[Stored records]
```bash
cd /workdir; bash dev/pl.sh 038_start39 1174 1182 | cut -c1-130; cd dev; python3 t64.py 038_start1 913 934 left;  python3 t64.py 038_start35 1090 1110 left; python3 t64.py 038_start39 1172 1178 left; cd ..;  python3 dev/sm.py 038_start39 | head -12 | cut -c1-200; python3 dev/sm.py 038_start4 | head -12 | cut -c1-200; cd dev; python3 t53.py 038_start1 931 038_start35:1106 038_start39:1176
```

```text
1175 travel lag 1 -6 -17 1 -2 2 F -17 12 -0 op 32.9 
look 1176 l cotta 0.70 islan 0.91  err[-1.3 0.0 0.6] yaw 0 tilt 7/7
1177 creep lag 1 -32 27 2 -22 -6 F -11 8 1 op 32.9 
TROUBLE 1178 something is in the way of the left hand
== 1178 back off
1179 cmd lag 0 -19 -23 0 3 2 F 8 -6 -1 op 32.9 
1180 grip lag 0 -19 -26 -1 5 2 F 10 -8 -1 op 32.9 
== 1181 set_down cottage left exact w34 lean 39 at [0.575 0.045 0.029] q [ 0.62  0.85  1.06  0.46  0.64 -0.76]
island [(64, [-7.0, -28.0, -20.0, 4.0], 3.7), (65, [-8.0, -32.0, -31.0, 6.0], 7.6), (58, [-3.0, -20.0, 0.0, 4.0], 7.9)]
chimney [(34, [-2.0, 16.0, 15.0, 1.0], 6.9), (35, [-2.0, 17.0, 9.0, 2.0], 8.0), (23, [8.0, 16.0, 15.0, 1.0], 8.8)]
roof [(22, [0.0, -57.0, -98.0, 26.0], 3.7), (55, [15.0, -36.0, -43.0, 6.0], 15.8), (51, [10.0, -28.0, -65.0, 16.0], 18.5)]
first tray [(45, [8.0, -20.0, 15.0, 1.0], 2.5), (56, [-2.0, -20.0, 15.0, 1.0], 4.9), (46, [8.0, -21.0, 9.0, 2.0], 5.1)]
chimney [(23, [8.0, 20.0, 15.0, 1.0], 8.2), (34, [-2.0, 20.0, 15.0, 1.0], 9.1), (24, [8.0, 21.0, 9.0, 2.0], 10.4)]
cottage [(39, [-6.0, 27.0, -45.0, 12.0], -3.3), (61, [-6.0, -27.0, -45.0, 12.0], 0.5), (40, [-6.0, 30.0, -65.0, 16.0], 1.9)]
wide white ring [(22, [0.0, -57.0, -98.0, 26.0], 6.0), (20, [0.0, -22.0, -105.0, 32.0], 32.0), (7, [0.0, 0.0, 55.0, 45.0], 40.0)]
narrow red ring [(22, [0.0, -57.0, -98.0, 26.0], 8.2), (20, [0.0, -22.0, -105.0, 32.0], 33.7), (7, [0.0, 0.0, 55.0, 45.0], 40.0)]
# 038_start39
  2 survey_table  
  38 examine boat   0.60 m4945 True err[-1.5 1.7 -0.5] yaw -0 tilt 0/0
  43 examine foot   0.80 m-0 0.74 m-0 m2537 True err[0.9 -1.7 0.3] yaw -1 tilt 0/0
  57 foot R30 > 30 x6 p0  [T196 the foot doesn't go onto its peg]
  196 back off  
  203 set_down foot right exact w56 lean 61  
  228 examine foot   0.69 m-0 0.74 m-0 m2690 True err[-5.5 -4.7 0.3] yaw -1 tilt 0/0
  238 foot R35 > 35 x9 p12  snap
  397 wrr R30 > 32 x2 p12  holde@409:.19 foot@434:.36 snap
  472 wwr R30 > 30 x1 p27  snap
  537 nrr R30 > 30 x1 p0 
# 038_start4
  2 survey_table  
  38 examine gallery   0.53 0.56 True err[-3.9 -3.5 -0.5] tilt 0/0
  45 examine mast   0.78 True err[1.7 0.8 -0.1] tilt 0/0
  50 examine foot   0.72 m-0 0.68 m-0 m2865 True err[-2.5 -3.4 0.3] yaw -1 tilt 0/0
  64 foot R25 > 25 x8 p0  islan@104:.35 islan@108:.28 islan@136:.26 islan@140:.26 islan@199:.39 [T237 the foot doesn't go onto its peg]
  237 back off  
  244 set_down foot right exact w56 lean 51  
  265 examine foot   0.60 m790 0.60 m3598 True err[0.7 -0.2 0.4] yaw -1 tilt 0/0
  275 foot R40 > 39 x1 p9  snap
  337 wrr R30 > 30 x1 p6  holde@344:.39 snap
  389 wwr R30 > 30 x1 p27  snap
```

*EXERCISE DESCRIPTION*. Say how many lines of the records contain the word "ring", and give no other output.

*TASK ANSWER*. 2